123:5.1 Jesus was now seven years old, the age when Jewish children were supposed to begin their formal education in
the synagogue schools. Accordingly, in August of this year
he entered upon his eventful school life at Nazareth. Already
this lad was a fluent reader, writer, and speaker of two languages, Aramaic and Greek. He was now to acquaint himself with the task of learning to read, write, and speak the Hebrew language. And he was truly eager for the new
school life which was ahead of him.
123:5.2 For three years—until he was ten—he attended the elementary school of the
Nazareth synagogue. For these three years he studied the rudiments of the Book of the Law as it was recorded in the Hebrew tongue. For the following three years he studied
in the advanced school and committed to memory, by the method of repeating aloud, the deeper teachings of the sacred law. He graduated from this
school of the synagogue during his thirteenth year and was turned over to his parents by the synagogue rulers as an educated "son of the commandment"—
henceforth a responsible citizen of the commonwealth of Israel, all of which entailed his attendance at the Passovers in Jerusalem;
accordingly, he attended his first Passover that year in company with his father and mother.
123:5.3 At Nazareth the pupils sat on the floor in a semicircle, while their teacher,
the chazan, an officer of the synagogue, sat facing them. Beginning with the Book of Leviticus, they passed on to the study of the other books of the law, followed by the study of the Prophets and the
Psalms. The Nazareth synagogue possessed a complete copy of the
Scriptures in Hebrew.
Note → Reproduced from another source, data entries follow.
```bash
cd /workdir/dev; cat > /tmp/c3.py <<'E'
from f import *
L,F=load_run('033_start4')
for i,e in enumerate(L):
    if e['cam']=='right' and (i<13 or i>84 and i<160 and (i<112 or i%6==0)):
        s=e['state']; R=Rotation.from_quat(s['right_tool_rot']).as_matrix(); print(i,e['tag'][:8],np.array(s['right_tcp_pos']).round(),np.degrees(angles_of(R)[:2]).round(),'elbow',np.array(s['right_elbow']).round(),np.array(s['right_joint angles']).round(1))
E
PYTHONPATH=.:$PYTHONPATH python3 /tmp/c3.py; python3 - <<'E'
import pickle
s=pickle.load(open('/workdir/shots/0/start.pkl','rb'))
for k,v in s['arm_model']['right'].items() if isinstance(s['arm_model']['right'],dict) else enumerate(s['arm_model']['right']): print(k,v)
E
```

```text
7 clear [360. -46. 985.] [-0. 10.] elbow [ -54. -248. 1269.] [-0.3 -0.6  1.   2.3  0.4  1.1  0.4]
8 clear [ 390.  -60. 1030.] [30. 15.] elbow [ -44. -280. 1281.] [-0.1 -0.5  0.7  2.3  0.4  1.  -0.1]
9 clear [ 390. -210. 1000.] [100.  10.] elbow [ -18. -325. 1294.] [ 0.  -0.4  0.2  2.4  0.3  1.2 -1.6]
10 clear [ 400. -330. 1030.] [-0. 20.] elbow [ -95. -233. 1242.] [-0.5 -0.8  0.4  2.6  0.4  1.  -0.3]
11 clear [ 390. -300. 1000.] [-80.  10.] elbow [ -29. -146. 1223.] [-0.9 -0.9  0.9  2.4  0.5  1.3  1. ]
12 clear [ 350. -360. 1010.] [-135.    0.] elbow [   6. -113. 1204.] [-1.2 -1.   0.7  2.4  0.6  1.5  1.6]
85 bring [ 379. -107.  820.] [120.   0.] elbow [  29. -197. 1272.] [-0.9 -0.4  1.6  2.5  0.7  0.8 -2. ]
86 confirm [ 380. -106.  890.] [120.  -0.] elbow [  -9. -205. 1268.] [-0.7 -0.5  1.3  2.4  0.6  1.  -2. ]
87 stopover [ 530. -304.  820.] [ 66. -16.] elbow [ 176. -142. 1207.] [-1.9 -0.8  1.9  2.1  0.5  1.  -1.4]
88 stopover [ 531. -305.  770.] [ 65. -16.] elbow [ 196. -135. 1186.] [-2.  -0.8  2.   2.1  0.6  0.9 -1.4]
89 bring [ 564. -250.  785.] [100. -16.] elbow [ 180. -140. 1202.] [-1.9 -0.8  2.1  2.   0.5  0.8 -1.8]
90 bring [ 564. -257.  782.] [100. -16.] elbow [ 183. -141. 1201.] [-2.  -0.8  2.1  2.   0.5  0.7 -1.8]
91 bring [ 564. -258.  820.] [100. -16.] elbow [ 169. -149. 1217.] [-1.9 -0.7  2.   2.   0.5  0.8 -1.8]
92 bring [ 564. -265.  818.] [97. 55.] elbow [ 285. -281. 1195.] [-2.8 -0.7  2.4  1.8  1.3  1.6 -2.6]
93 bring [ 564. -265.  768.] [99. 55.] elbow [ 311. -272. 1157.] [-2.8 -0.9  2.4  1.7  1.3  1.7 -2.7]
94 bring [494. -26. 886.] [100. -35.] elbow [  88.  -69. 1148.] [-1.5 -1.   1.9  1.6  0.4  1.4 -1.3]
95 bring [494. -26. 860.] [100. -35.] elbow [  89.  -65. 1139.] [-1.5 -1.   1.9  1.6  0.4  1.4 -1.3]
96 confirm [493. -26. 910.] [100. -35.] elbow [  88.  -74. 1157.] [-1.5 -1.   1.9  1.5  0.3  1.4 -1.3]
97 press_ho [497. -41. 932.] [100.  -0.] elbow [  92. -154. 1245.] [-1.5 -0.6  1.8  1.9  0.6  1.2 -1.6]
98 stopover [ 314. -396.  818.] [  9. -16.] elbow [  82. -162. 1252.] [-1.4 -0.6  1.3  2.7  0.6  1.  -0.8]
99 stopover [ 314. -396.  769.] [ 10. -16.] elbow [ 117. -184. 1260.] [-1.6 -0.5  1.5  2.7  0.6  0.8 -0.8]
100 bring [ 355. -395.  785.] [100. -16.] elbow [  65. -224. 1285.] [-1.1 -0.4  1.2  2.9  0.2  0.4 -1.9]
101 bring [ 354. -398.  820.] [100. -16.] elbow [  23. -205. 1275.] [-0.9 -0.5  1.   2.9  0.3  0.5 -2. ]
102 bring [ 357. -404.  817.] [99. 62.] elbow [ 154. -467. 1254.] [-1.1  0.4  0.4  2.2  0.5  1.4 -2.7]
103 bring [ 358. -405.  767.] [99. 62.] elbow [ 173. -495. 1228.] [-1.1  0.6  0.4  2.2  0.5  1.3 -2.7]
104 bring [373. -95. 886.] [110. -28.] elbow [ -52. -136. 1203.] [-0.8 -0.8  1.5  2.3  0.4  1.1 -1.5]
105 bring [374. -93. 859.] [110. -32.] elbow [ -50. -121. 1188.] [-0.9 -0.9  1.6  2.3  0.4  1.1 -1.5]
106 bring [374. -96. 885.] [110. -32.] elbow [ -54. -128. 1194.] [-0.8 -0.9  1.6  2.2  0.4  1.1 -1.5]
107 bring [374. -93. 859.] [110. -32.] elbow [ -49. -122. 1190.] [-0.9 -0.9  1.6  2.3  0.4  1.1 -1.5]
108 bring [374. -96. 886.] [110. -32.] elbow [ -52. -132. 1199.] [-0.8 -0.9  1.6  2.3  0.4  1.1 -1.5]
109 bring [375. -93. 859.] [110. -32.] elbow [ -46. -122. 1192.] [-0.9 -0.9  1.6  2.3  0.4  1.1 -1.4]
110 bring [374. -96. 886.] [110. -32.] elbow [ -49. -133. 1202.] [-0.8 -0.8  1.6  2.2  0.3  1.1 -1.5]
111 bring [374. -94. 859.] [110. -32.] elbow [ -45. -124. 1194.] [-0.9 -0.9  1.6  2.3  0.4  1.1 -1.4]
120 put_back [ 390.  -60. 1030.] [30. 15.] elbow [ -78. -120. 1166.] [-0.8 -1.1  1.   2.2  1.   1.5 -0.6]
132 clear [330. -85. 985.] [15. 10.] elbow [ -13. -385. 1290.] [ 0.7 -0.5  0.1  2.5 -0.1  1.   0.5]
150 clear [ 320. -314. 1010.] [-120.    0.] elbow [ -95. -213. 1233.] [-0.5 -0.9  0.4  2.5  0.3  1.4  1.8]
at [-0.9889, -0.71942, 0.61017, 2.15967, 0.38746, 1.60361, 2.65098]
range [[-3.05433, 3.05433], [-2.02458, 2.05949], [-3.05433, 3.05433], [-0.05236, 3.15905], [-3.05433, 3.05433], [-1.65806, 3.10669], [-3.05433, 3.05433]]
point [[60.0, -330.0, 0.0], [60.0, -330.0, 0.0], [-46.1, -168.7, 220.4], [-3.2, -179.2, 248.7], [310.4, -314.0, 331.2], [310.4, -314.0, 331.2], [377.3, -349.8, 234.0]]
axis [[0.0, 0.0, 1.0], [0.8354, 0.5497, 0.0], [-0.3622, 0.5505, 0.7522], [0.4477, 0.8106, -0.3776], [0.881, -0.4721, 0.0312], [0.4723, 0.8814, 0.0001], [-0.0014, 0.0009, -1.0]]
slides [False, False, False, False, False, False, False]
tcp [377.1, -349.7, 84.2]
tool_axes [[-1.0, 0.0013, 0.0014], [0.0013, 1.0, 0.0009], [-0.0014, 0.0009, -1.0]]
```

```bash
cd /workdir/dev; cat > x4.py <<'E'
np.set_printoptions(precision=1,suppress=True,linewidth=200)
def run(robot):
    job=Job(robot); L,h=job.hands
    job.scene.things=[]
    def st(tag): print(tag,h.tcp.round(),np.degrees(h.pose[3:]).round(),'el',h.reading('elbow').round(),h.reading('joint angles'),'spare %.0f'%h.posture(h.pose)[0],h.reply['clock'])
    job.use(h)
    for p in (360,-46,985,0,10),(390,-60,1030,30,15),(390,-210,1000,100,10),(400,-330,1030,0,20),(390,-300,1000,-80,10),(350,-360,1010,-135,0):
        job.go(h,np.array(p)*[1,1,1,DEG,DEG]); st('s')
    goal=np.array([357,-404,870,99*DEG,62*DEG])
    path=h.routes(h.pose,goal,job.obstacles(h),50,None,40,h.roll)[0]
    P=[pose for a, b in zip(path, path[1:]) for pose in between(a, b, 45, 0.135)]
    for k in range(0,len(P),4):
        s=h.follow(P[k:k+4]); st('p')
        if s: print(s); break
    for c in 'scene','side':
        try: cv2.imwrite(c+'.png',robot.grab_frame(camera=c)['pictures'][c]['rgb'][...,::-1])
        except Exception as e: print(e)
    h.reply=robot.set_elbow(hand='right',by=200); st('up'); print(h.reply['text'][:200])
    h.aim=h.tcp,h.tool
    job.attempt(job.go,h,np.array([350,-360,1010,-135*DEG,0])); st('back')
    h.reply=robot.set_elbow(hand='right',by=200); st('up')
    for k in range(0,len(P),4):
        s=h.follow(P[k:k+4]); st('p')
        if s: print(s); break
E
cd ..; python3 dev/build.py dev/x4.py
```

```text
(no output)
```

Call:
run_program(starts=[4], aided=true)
Nothing but the Scriptures was studied prior to the
twelfth year. In the summer months the hours for school were greatly shortened.
123:5.4 Jesus early became a master of Hebrew, and as a young man, when no visitor of
prominence happened to be sojourning in Nazareth, he would often be asked to read the Hebrew scriptures to the faithful assembled in the synagogue at the regular Sabbath services.
123:5.5 These synagogue schools, of course, had no textbooks. In teaching, the chazan
would utter a statement while the pupils would in unison repeat it after him. When having access to the written books of the law, the student learned
his lesson by reading aloud and by constant repetition.
123:5.6 Next, in addition to his more formal schooling, Jesus began to make contact
with human nature from the four quarters of the earth as men from many lands passed in and out of his father's repair shop. When he grew older, he
mingled freely with the caravans as they tarried near the
spring for rest and nourishment. Being a fluent speaker of Greek, he had little trouble in conversing with the majority of the caravan travelers and conductors.
123:5.7 Nazareth was a caravan way station and crossroads of travel and largely gentile in population; at the same time it was widely
known as a center of liberal interpretation of Jewish traditional law. In Galilee the Jews mingled more freely with the gentiles than was their practice in Judea. And of all the cities of Galilee, the Jews of Nazareth were
most liberal in their interpretation of the social restrictions based on the fears of contamination as a result of contact with the gentiles. And
these conditions gave rise to the common saying in Jerusalem, "Can any good thing come out of Nazareth?"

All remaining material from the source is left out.